Bortkiewicz, Skrjabin e Castelnuovo-Tedesco nella prima parte, Listz nella seconda, al termine della quale, tra applausi e ovazioni, ha concesso anche il bis. È stata una serata trionfale per Alfonso Soldano, 32enne pianista tranese, che nei giorni scorsi ha tenuto un concerto solista sul prestigioso palcoscenico del teatro Giordano, a Foggia. Per lui un ulteriore tassello in un mosaico, sempre più pregevole, che sta concorrendo a formare una carriera di tutto rispetto, grazie soprattutto alle sue innate abilità virtuosistiche ed alla solida e raffinata preparazione stilistica.
Nato a Bari nel 1986, Alfonso Soldano è figlio d'arte. Sua madre, Cinzia Falco, è docente di conservatorio ed è l'anima dell'associazione musicale Domenico Sarro. Suo padre, il compianto Vincenzo, ne fu a lungo il presidente. La passione per il pianoforte si estende anche alla sua compagna, Stefania Argentieri, con la quale ha all'attivo un duo pianistico stabile.
I suoi maestri sono stati Pierluigi Camicia e, soprattutto, il grande Aldo Ciccolini, con il quale ha avuto il privilegio di perfezionarsi come pochi. Un altro mentore cui deve tanto è Ovidiu Balan, direttore della Filarmonica rumena di Bacau, con cui sta terminando la produzione della Integrale delle opere per pianoforte e orchestra di Sergej Rachmaninov, uno dei suoi compositori preferiti. Tanto è vero che Soldano, recentemente, ha riscosso un gran successo di pubblico e critica con la sua interpretazione del terzo concerto di Rachmaninov, opera 30, nell'ambito del Festival George Eunescu, a Bucarest.
Numerosi, peraltro, i riconoscimenti guadagnati in tutti questi anni nonostante la giovane età. L'ultimo, a Roma, il premio internazionale, con medaglia d'oro, Maison des artistes 2013, nell'aula magna dell'Università La Sapienza, per meriti artistici. Inoltre, Soldano è il biografo del compositore ucraino Sergej Bortkiewicz, con la Florestano edizioni, ed è questa la motivazione della scelta di aprire il concerto di Foggia con la Lirica nova, opera 59, di quell'autore.

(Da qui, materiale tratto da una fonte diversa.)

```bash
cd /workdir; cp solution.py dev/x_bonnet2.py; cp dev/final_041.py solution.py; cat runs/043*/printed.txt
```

Attualmente Alfonso Soldano è docente accademico di pianoforte principale presso il Conservatorio Paisiello, di Taranto, dopo avere insegnato anche a Roma, Teramo e Lecce. È direttore artistico della fondazione European arts academy Aldo Ciccolini, di Trani, ed è l'unico italiano che incide per la Divine art record, che è una delle principali etichette degli Stati Uniti, ed i suoi dischi hanno ottenuto recensioni a cinque stelle dai «major magazine» di quindici paesi, tra cui Stati Uniti, Canada, Inghilterra Germania e, ovviamente Italia. Il suo cd dedicato a Castelnuovo-Tedesco, altro autore suonato a Foggia con Voce lontana, da Piedigrotta, e Valzer, da Alt Wien, è stato inserito nella lista dei dieci migliori cd del 2017.